Fr. Bill Carroll – The Eighth Sunday after Pentecost, July 23, 2023

All who are led by the Spirit of God are children of God.

In the Name of the Father and of the Son and of the Holy Spirit.  Amen.

Good morning, everybody.  It so good to see you after a wonderful vacation.  It is good to be home.  Right before we left, I spoke to you about how several members of Trinity welcomed and served a neighbor of ours who was living on the streets.  And I am happy to report that, last I heard from Curtis, he had settled into housing he can afford.

I’m not naive.  Only time will tell.  But it is a great step for him in the right direction.  I encourage you to keep on praying for Curtis.

In that sermon, which concerned the words of Jesus, “Whoever welcomes you, welcomes me,” I mentioned that, for Christians, every neighbor is a kind of sacrament.  In other words, God wants us to receive Jesus into our hearts by how we treat other people.  Beloved, we are children of God.  We are joint heirs with Christ and members of his family.  And, if we wish to honor God, we must love the neighbors he gives us–even and especially those we find hardest to love.

Recently, I came upon a quotation from C. S. Lewis, the great Anglican author, and it confirms my conviction that our neighbor is a kind of sacrament.   “There are no ordinary people (Lewis writes).  You have never talked to a mere mortal…Next to the Blessed Sacrament itself, your neighbor is the holiest object presented to your senses.” 

This means all our neighbors (without exception), especially those who are suffering.  And it doesn’t just mean those who are from our tribe or race or nation.  It’s not restricted to those who speak the same language–or who look and think the ways we do.  Jesus told the Parable of the Good Samaritan to expand our sense of who counts as our neighbor.  According to that parable, our neighbor includes even the hated Samaritans.  Anyone who shows God’s love to another in need is our neighbor for Jesus.

Beloved, week after week, we come to God’s Table, to receive the Body and Blood of Jesus–what Lewis calls the Blessed Sacrament.  But, more than that, he gathers us together to become his Body in the world. Each of us, in our frail and flawed humanity, is meant to continue the mission of Jesus.  We are children of God.  We gather together on the day when Jesus rose from the dead, so that we might be renewed in the gifts and promises of baptism.   So that he might show us his ways of love–and we might learn to live as God’s children.  The Eucharist is where we catch the vision of the Kingdom of God–the mission and movement of Jesus in the world.

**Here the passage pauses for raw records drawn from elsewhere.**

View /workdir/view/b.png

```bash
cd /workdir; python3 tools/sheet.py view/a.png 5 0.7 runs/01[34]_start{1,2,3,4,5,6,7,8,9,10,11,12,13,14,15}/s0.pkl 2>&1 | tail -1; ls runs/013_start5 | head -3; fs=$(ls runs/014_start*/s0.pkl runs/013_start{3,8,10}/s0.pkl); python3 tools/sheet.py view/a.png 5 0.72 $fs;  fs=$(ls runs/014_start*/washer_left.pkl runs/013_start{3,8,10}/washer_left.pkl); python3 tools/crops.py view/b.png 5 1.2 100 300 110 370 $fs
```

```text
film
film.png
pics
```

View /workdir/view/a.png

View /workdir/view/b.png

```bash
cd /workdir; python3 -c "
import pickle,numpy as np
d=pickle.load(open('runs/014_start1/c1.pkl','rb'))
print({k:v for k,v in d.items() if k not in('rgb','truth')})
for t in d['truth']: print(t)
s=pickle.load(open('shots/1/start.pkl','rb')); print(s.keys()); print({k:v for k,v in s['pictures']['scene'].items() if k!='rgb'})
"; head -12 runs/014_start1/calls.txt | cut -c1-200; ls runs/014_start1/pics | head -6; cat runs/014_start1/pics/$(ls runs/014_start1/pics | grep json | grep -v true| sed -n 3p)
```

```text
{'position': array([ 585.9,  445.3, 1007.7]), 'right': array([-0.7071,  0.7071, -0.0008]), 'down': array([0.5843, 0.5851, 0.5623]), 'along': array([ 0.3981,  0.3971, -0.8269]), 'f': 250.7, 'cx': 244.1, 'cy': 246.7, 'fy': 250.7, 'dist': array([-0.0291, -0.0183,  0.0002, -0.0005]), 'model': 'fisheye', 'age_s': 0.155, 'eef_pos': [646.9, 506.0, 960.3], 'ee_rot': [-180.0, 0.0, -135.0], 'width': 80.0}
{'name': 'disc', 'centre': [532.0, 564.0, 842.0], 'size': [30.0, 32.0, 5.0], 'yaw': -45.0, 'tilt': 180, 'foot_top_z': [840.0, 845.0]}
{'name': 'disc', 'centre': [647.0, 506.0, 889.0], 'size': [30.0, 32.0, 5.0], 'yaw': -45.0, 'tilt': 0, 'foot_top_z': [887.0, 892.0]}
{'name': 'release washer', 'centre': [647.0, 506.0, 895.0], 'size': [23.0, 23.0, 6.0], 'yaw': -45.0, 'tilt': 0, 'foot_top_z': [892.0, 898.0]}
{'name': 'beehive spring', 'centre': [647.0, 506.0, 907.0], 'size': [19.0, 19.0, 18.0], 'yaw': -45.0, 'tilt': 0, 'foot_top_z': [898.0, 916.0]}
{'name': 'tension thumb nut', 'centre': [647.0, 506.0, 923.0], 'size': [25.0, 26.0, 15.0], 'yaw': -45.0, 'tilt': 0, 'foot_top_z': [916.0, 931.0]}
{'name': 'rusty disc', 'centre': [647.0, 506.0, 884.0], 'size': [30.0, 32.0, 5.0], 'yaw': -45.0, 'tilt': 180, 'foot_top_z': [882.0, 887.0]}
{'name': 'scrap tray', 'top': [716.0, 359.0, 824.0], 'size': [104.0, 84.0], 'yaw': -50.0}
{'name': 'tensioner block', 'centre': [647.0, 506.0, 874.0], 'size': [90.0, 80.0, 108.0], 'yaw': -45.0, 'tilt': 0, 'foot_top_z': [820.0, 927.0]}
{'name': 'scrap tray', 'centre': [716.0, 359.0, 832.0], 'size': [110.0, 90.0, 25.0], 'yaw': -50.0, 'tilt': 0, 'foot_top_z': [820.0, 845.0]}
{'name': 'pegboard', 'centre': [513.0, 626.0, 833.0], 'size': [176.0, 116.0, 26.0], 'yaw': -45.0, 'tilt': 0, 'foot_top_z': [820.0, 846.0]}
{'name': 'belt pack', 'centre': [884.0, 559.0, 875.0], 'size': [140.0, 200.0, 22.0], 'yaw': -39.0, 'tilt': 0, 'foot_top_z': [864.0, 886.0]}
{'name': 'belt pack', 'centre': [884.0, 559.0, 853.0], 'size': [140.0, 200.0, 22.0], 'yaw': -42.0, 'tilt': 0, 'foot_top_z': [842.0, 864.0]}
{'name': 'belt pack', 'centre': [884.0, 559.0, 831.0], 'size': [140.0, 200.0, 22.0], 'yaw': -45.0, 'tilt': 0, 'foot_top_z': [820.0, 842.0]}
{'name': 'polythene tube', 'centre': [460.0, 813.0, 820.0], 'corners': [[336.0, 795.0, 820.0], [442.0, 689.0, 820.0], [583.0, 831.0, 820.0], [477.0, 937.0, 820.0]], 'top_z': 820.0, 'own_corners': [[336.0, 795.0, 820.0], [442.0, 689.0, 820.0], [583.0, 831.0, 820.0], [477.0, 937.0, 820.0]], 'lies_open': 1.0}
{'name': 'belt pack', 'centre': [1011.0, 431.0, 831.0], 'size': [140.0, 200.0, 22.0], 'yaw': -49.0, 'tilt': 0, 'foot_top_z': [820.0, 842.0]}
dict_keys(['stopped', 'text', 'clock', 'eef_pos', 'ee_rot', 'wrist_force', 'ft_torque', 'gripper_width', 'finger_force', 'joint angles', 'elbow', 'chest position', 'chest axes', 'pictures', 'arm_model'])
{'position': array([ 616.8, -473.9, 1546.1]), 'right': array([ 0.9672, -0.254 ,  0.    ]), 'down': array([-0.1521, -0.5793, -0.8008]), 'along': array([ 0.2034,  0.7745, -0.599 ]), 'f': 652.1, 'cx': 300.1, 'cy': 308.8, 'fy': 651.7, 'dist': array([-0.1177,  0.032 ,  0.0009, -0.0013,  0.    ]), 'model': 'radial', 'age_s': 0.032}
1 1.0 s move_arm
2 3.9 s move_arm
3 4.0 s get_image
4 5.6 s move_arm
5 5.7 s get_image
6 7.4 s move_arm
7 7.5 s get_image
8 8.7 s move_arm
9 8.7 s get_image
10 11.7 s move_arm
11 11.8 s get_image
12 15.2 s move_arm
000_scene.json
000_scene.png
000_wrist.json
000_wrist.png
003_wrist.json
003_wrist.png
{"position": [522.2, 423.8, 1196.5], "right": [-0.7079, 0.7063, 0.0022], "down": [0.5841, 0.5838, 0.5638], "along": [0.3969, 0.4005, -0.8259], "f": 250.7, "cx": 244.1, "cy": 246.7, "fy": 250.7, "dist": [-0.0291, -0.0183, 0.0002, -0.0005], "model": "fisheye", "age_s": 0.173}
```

And so, we receive Jesus into our hearts.  And we receive him ever anew (as little children).   We decide once more to follow where he leads. We recommit ourselves to be led by his Spirit in the ways of love.  For he has forgiven us and set us free  And he has given us grace and power to live as God’s children.

Beloved, we have never met an ordinary person.   Only God’s children, for whom Jesus lived and died and rose again.  

In the Gospel today, he reminds us of God’s boundless patience with us sinners.  We are a “mixed body,” made up of wheat and weeds–of good fish and bad.  And, only at the end of the age, will Jesus sort us out, with his perfect mercy and truth.

For the present, we must love each other.  And, as the Scriptures teach us, “God is love.” “Perfect love casts out all fear,” they say. “Love covers a multitude of sins.”  And so, we renounce the works of the flesh, even though sometimes we continue to fall into them.  And, by the works of the flesh, I mean anything that leads us to sin against love–anything that leads us to mistreat or show contempt for any human being whatsoever  

I was reminded of this on our vacation, as we traveled through the desert Southwest and then around San Diego, where my parents and sister live.   I saw homeless camps and individual people begging in the blistering heat.   I saw checkpoints along our border and various day laborers and migrants, documented and undocumented alike.   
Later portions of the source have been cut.